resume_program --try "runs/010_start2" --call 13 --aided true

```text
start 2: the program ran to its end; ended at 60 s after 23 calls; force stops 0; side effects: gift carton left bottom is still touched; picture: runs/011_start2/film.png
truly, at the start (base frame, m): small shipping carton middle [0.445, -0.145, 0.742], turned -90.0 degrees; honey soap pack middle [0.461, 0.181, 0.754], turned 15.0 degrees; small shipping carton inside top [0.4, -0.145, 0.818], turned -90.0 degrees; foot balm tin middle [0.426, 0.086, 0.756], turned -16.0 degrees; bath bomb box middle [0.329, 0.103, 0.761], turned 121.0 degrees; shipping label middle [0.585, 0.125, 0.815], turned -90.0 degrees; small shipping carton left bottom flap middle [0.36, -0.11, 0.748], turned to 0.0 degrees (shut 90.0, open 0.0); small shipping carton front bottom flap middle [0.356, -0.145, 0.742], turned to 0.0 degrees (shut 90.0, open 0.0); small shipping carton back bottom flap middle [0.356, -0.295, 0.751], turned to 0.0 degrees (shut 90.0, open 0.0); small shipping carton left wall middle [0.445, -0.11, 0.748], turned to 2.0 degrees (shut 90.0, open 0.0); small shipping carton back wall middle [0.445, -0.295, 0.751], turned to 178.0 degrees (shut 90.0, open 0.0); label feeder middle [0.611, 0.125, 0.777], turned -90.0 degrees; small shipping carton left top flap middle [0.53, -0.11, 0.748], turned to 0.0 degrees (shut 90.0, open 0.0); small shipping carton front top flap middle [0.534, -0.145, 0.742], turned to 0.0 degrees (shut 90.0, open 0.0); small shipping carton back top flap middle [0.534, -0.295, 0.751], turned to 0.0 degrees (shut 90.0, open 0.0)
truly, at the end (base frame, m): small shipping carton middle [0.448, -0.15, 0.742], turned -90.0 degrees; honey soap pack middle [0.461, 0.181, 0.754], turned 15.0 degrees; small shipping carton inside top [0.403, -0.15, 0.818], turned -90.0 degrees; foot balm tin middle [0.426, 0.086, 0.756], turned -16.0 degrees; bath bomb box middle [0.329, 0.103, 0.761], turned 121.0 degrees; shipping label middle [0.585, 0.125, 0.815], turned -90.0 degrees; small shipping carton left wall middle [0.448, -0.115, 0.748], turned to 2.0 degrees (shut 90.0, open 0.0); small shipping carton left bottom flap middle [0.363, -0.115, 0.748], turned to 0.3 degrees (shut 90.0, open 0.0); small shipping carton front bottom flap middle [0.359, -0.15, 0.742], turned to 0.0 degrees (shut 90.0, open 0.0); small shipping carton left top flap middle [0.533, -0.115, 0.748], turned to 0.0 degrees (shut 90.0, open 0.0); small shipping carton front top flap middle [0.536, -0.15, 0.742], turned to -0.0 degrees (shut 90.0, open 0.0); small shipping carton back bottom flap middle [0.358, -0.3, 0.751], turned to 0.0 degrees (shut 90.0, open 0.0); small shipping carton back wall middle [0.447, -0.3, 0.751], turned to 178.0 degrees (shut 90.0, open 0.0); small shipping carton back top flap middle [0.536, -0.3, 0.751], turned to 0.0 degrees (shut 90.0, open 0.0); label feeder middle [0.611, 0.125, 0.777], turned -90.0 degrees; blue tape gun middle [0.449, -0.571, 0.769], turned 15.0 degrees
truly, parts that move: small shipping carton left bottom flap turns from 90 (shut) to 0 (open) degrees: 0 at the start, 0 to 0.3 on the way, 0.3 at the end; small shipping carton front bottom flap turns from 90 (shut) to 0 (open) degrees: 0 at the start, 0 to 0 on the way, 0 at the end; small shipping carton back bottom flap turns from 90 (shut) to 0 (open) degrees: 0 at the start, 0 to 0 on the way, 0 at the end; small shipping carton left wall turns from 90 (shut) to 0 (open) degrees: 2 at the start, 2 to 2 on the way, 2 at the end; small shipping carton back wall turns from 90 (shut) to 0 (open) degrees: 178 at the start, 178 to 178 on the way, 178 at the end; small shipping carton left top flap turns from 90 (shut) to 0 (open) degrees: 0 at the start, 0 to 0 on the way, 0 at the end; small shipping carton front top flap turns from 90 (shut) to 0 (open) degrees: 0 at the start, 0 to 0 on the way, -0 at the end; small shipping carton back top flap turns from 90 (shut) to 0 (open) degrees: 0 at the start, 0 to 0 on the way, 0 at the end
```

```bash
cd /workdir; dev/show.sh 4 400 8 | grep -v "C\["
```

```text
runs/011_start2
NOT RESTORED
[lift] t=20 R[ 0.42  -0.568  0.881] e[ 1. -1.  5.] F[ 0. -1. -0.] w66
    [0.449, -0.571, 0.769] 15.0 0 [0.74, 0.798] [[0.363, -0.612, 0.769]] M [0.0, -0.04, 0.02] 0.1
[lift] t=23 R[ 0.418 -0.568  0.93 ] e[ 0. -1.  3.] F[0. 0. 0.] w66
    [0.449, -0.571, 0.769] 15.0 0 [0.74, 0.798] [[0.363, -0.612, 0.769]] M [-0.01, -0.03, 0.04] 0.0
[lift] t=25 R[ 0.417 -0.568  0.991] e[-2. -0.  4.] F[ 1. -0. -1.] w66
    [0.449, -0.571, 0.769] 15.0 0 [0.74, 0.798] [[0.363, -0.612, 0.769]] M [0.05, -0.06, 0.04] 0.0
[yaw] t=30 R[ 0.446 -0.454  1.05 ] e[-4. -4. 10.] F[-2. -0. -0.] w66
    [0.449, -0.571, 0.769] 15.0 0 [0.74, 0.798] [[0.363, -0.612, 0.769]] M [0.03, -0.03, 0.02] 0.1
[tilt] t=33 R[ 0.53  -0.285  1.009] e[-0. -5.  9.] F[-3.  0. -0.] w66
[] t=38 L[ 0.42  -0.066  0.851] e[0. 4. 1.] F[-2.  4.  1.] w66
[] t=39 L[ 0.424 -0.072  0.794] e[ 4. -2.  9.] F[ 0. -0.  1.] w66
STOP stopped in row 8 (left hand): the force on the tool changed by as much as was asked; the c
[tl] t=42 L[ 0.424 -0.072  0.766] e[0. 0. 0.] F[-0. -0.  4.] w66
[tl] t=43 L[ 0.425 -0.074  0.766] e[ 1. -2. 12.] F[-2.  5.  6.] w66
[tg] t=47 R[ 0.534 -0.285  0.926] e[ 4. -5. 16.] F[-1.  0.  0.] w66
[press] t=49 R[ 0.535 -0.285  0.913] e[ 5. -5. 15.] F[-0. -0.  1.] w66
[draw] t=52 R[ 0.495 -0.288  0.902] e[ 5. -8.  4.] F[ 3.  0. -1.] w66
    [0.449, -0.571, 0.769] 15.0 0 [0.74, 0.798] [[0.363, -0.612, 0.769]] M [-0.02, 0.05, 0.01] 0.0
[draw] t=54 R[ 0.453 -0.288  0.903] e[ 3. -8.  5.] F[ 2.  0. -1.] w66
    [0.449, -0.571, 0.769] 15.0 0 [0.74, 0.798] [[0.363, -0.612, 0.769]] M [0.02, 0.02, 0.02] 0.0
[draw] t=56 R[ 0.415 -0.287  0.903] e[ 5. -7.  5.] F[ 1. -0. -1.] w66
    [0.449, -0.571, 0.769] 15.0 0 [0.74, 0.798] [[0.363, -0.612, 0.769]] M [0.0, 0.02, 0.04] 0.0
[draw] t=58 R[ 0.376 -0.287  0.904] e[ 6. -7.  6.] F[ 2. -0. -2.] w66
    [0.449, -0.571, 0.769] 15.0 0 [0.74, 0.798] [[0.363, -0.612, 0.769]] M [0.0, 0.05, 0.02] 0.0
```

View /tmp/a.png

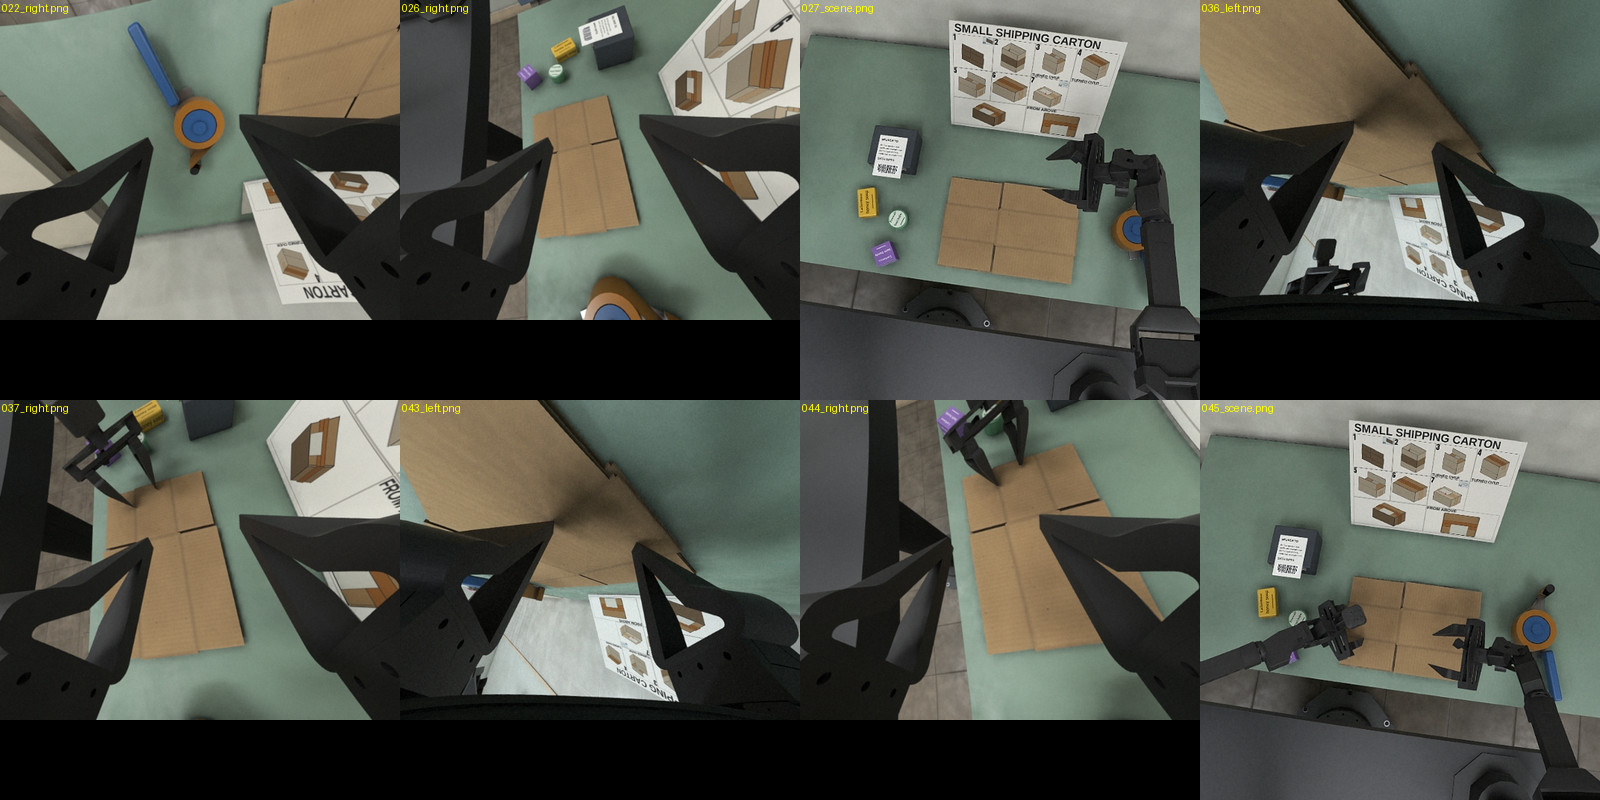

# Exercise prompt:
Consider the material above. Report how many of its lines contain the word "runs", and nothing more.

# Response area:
3